When Death comes Knocking

By John CoxPublished 16 days ago Updated 16 days ago 4 min read
9
He stood there, his eyes glowing from within his hood, his wolfish teeth bared.

I felt the temperature change in the air before I heard the knock. Death had finally come to my door. My Father was every bit as desperate as I had imagined.

"It's not locked," I answered as though I didn't have a care in the world.

The door opened slowly, spectrally, the cloaked figure of Thanatos slipping into the room like a terrifying shadow trailing frozen vapor. It was a pity really. He does so love to make an entrance, but it was wasted on me.

Two days earlier, I sat facing my kind benefactor on pins and needles. "Do you know why you have no siblings, Soma?" she had asked me. The answer changed everything. At some distant level I had always known. But hearing her say it aloud forced me to confront what I had long feared.

I suppose I should have pitied him the suffering and fear that kept that Him chaste for ten thousand years. But I could not.

It was all so damnably predictable. The oracle warned my parents that their union would produce a child who would betray and overthrow the king of Hell. So, what does he do? He impregnant's Mother anyway and then tries to kill me, like it was somehow my fault and not his.

To add insult to injury, He does everything in His power in the decades after to alienate and hurt me.

How dumb is that?

Now that death has come to kill the freak, Father can act surprised and shocked when the sad news reaches His and Mother's ears.

"I came to warn, you," my benefactor told me before she left, "and support you, if I can." She had her smartly dressed and deadly assistant stay behind. More on her later.

Anyone with sense fears Thanatos. He can kill slowly or with a gentle snap of his fingers. He stood there, his eyes glowing from within his hood, his wolfish teeth bared. His eyes bored into mine, daring me to blink and turn away while I gazed back all innocence and light.

"Did Daddy send you with a message?" I asked guilelessly.

His smile broadened but he remained silent. I smiled in return. "No matter," I answered myself, softly, "I have an offer for you." His smile disappeared. He was slow in realizing that I was not afraid. I had tried to mask the excitement I felt, but in spite of his arrogance he had begun to sniff it out.

"I'm starting a new venture, Hell Inc. I need a COO. Do you know what a COO is, Thanatos?"

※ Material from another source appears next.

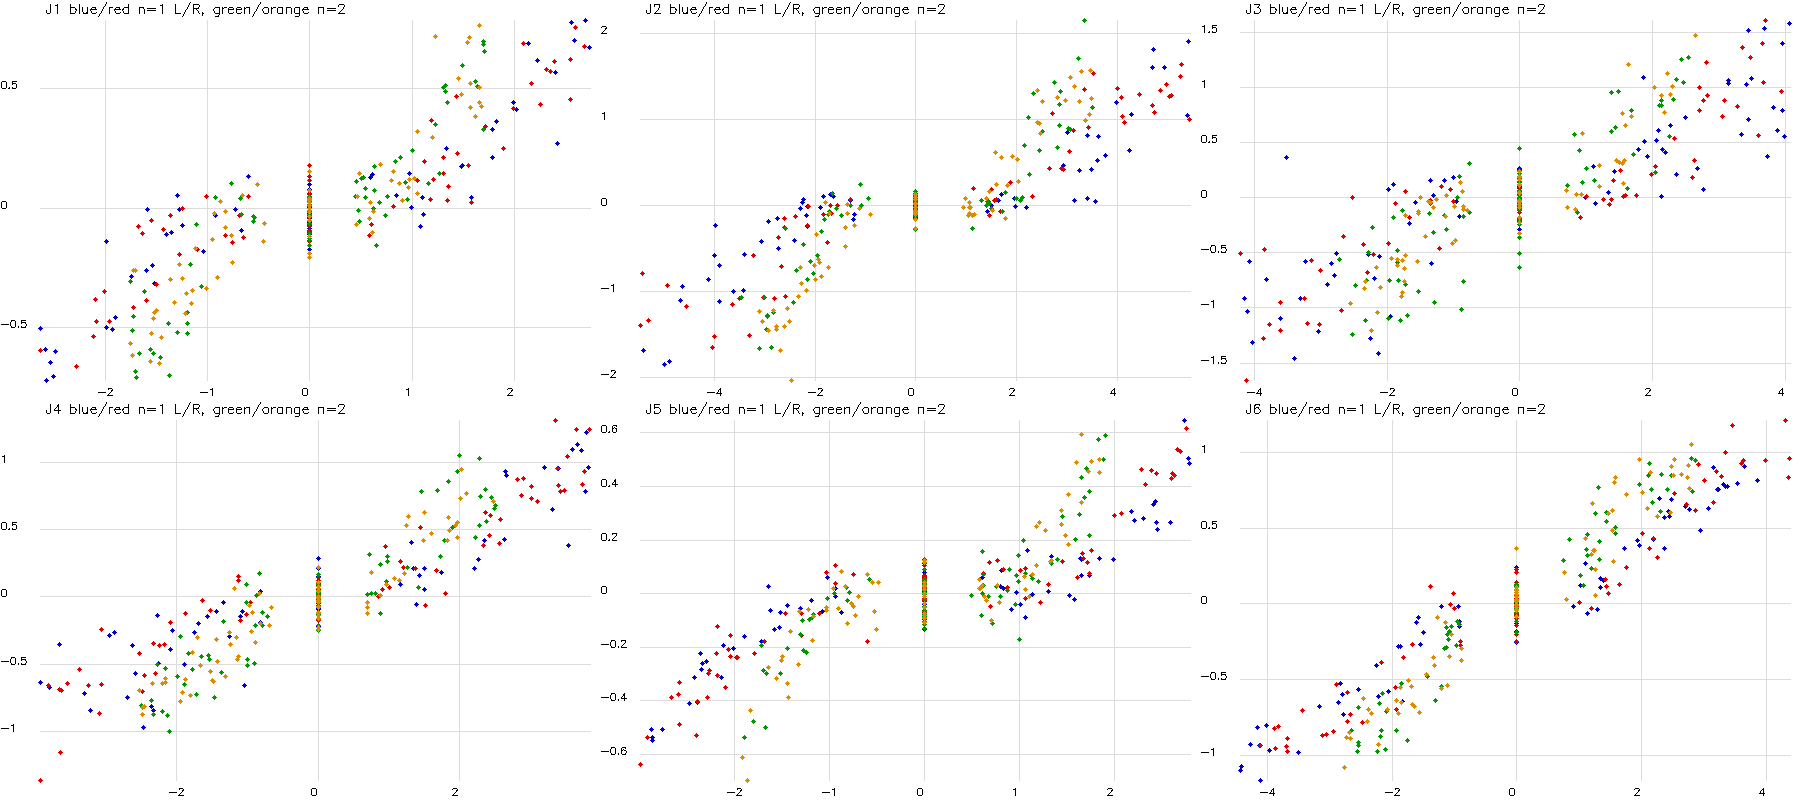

Grinning again, he chuckled softly. "No man can buy me, least of all a woman, Goat Girl," he said disparagingly.

I smiled broadly. "It's really a generous offer ... far better than you deserve."

Leaning his head back, he laughed, its deep and spectral notes shaking the floor and probably scaring guests in the adjoining rooms. "You think you can defy Thanatos, little freak? I am a God. I can take your life with a word."

I leaned forward with a savage grin. "Then take it!" I spat.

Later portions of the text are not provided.